I had two snow days this week, which should have left me plenty of time to clean my apartment and pack and catch up on emails and be all ready to leave for Michigan early on Christmas morning, right?

Wrong. I spent much of those two days fighting with a virus on my computer.

grgnashbattlethwackbeatfightscowl
(picture me with an angry face smacking the heads of two little plastic soldier figures together)

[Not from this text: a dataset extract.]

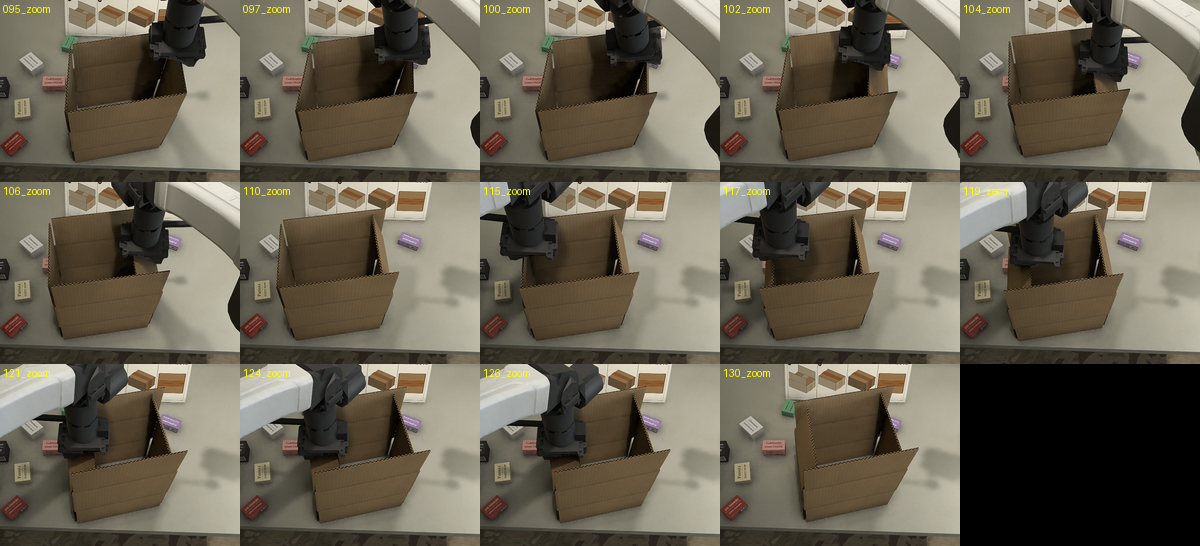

I didn't exactly win the battle, but the virus is currently held at bay, enough that I can plug my computer back into the internet without constant poppings up of warning messages telling me that my computer is full to bursting with viritical files, and also deathdyingcatastrophy. It only took one virus scan program, one history-deleter program, two days without internet, two anti-spyware programs, four sets of instructions, uncountable hours of scanning the computer, and a lot of pulling out of my own hair. I am practically bald now.

In other news, I saw Slumdog Millionaire, which was surprisingly good. (Surprisingly because I don't have tv, so I don't see commercials for movies, so I don't know about them, so I don't particularly want to see any movies, so I am surprised when I do see them and actually like them.) Anyway, despite my increasingly old and miserly ways with regards to movies, that's a good one. Except sad, despite some element of melodrama. I didn't expect sad.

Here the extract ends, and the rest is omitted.